What can I do better?
- Use a strategic analysis with People, Profit, Planet criteria in order to identify the key brand risk factors and help inform a marketing strategy. Decide the acceptable levels of risk to your brand and/or opportunities to improve the brand.
- A novel way to take account of resource risks is to use a “stakeholder” to represent key natural resources; the impacts are then captured as stakeholder impacts.
- Build awareness of the People, Profit, Planet impacts at senior marketing levels. Use tools that help assess these impact criteria, driving awareness via training and communications.
- Understand your supply chain risks, beyond the first tier of immediate suppliers. An improvement could become a USP, especially when going ‘beyond compliance’.
- Don’t bamboozle your customer with technical jargon.
- In terms of message, transparency and common sense are key.
- Marketing claims should stand up to scrutiny in terms of the science and data that lie behind them.
How can I do better?
- Packaging is often the first point of contact and brand experience - an ideal opportunity to not only increase trust and brand loyalty, but also to make a statement of intent in the pursuit of the circular economy. The packaging can “become the message” by embodying what it stands for.
- Packaging should be treated as an engineering art form in its own right, and not just a box to transport goods in. Consider packaging re-use – can it have another life or be used to return the old product it is replacing?
- This toolkit provides a “system model”. By using it you can identify hotspots that are priorities for action and understand the wider impacts of proposed changes.
- Certain words are poorly if at all regulated, for example ‘natural’, so these should be used carefully so as not to mislead.
- Claims that are merely statements of legal compliance, such as “lead-free”, should be avoided as these imply that the manufacturer/retailer has somehow gone above and beyond when in fact they have merely achieved legal requirements.
- In terms of the circular economy principles, the medium (the packaging, the product, the experience) is the message. In contrast, stating for example that you are a green company on a box which is shrink wrapped in polyolefin can breed mistrust in the brand.
- Make the packaging is tamper-evident and secure, but also easy to open by hand. “Wrap-rage” is a widely recognised term, with 60,000 injuries per year in the UK alone caused from poor packaging design – not a good introduction to your brand.
- Reconsider current business models to see if a Circular Economy business model might add more value; this might include leasing or refurbishment models.
- Use the People, Profit, Planet criteria to stimulate improvements and drive innovation that supports growth and product differentiation.
How do I measure success?
- Make use of leading-edge consumer insights research to help measure marketing success at PoS. Traditional focus group methods do not capture the key insights needed.
- Look for improvements that are aligned across the People, Profit, Planet criteria and not purely driven by cost reduction; these could then help with product differentiation and growth.
- Benchmark sustainability progress using metrics and compare progress against sustainability thought leaders and competitors.

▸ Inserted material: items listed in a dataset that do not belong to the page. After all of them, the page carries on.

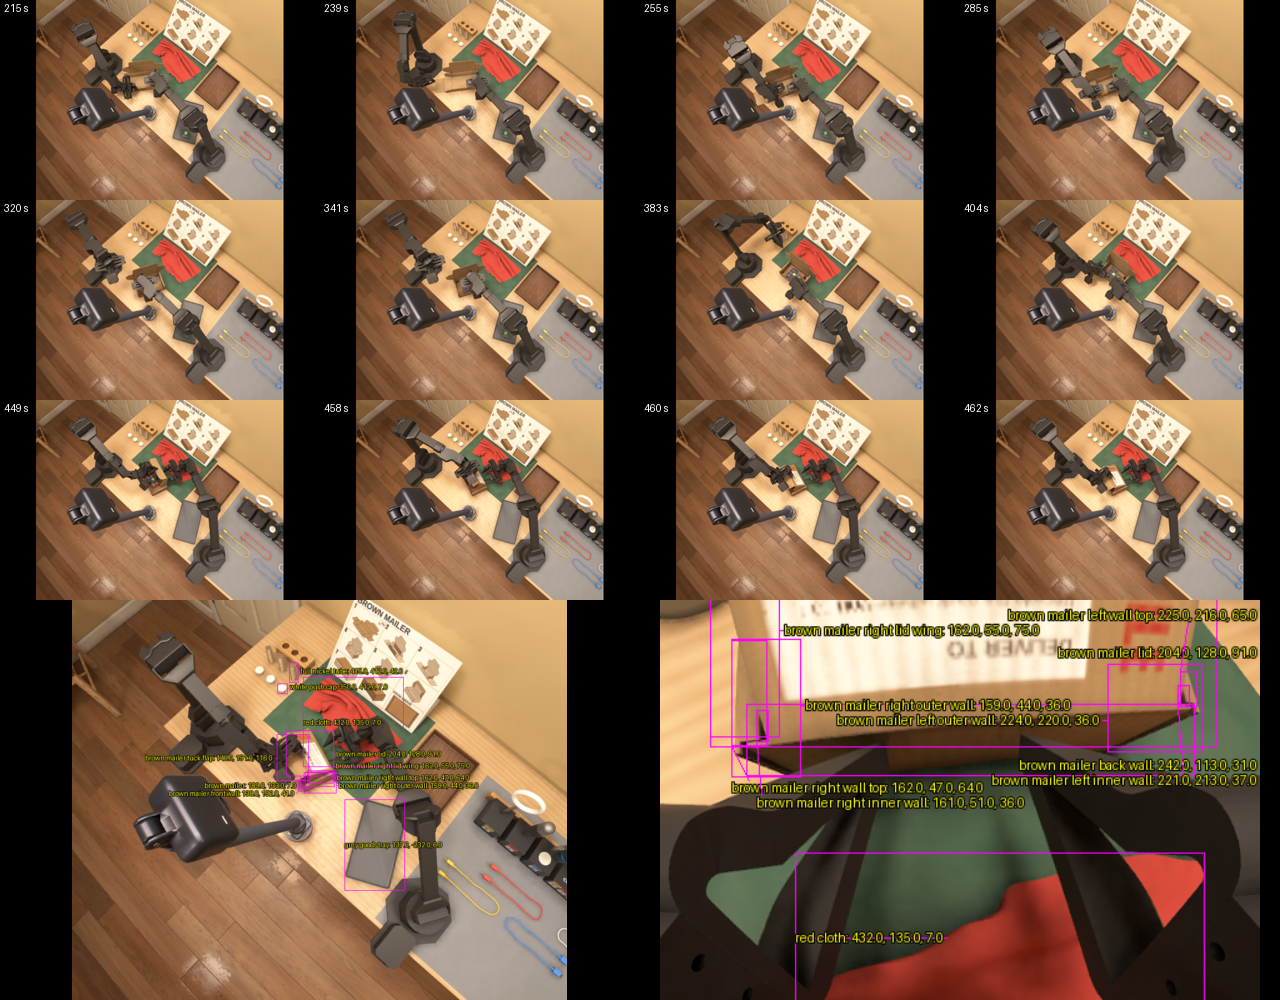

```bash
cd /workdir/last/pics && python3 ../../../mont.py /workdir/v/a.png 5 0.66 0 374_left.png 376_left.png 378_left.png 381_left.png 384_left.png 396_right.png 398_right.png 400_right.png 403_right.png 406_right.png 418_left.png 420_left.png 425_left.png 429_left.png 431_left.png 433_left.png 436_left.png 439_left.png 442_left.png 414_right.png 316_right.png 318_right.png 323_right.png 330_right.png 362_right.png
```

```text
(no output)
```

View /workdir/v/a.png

Seek to identify competitive advantage arising from this progress.
- Has brand advocacy improved and is this translating into improved sales, have you deployed social media traffic measurements?
- Evaluate People, Profit, Planet success factors at the product concept stage, to avoid costly re-engineering later, and track against successive product generations.
- Track People, Profit, Planet performance KPIs in scorecards, to encourage continuous improvement.